Power and Bread

St. John Paul chastises Jesuit priest Ernesto Cardenal, a cabinet official of the Sandinista government. Photo from AP.

St. John Paul chastises Jesuit priest Ernesto Cardenal, a cabinet official of the Sandinista government. Photo from AP.

Declan Leary, Op/Ed Editor

In a recent meeting with The Carroll News’ editorial staff, a JCU administrator characterized the end-goal of the Christian mission as “the liberation of people.” While (if you take quite a bit to be implied — essentially, that by liberation we mean the liberation of souls from sin) this could be technically correct, the wording is deliberately vague, and its historical employment, especially connected to the Jesuits, has been both heretical and dangerous.

The use of the word liberation in this context cannot be detached from the school of theology which it describes. And liberation theology, regardless of the efforts of American Jesuit academics to sanitize it, is Marxist political thought transplanted into a Christian theological context. If the movement’s central texts are not evidence enough of this fact, we can look to the testimony of Ion Mihai Pacepa, a three-star Soviet general and foreign intelligence operative who defected to the United States in 1978. In a 2015 interview with the Catholic News Agency, Pacepa revealed that the KGB had been the driving force behind the rise of this new theology in mid-century Latin America. It had been, essentially, an attempt to make Soviet political doctrine more palatable to a deeply Catholic continent.

After years of formation in theological-academic writing and important conferences of Latin American Church leaders, liberation theology found its only practical implementation in Nicaragua in 1978. A violent revolution, among whose leaders were a few prominent Catholic priests — most of them Jesuits — overthrew the country’s dictator and replaced him with another one — this time a Marxist, Daniel Ortega. Five of those revolutionary priests secured cabinet positions in Ortega’s Sandinista junta. The bloodshed and oppression of post-revolutionary Nicaragua are well-known and need not be recounted here. What we often forget, however, and what is worth remembering, is that members — leaders, even — of the Catholic Church engaged in this violence at the highest levels, all in the name of liberation. They paid no attention to the repeated and fervent exhortations of St. John Paul to put an end to their horrific actions.

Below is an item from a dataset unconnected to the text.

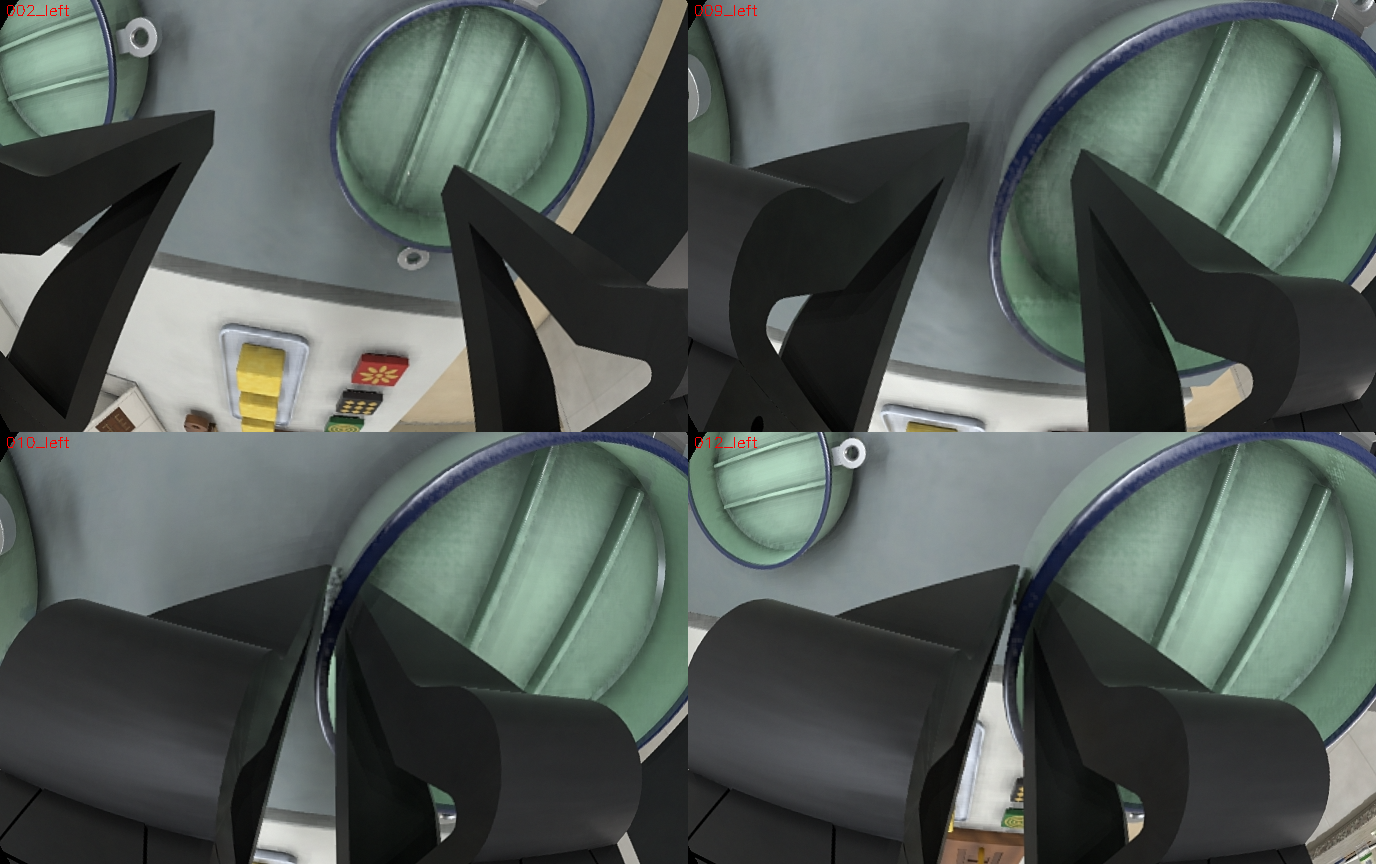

Perhaps the only tenet of liberation theology that can be addressed on purely theological grounds — for there is very little theological in the whole of its literature and thought — is its concept of collective social sin. This deep misunderstanding of the natures of sin, the soul and society was unequivocally condemned by the Church, and it was one of many reasons for official notifications and censures that the Vatican has been forced to issue against the movement’s leaders. The Catechism reminds us that sin, properly understood, can only be discussed as a personal act; it is the failure of the individual soul to obey the eternal law.

“Social sin” can be a productive concept, but only when recognized as “the expression and effect of personal sins.” In the Christian worldview, the responsibility for actions lies with people, because we are intelligent beings with moral autonomy. In the Marxist worldview, the individual is submitted to the abstract forces of History, which charge on relentlessly and trample over powerless people, and must be disrupted — must be overthrown.

This Marxist worldview is, importantly, materialistic. The story of man is taken as the story of physical beings in a physical world. The things which are most important for man’s fulfillment, then, are material and temporal: a man needs food to nourish his body, and a man needs money to pay for the food. When you convince that man that some impersonal, macroeconomic bogeyman is set up to keep him from the money that will liberate him, and that class warfare or the radical disruption of social order are the only ways to defeat that bogeyman, he becomes willing to fight. When you sell him on the great blasphemy of liberation theology — that Christ mandates this political revolution, that it is, in fact, the center of the gospel message — you convince him that he has a moral obligation to engage in conflict against his fellow man.

Of course, its proponents never present the path to liberation in these terms. It is presented as a humanitarian necessity to reform temporal governments in the Marxist model (though it is rare even for the liberation theologians to employ this word openly). Governments, the wealthy, even the Church itself, are presented as enemies of the poor, whose ultimate goal is liberation in opposition to these oppressors.

Nothing is said of salvation. and little is said of the soul, the bulk of whose existence has nothing to do with economics. Who we are and what we ought to do is mandated by the pursuit of political and economic equality, by our place and participation in the long march of History.

In his landmark Jesus of Nazareth, Pope Benedict XVI recognizes the insidious falsehood of the liberation heresy: “Moral posturing is part and parcel of temptation. It does not invite us directly to do evil — no, that would be far too blatant. It pretends to show us a better way, where we finally abandon our illusions and throw ourselves into the work of actually making the world a better place. It claims, moreover, to speak for true realism: What’s real is what is right there in front of us — power and bread.”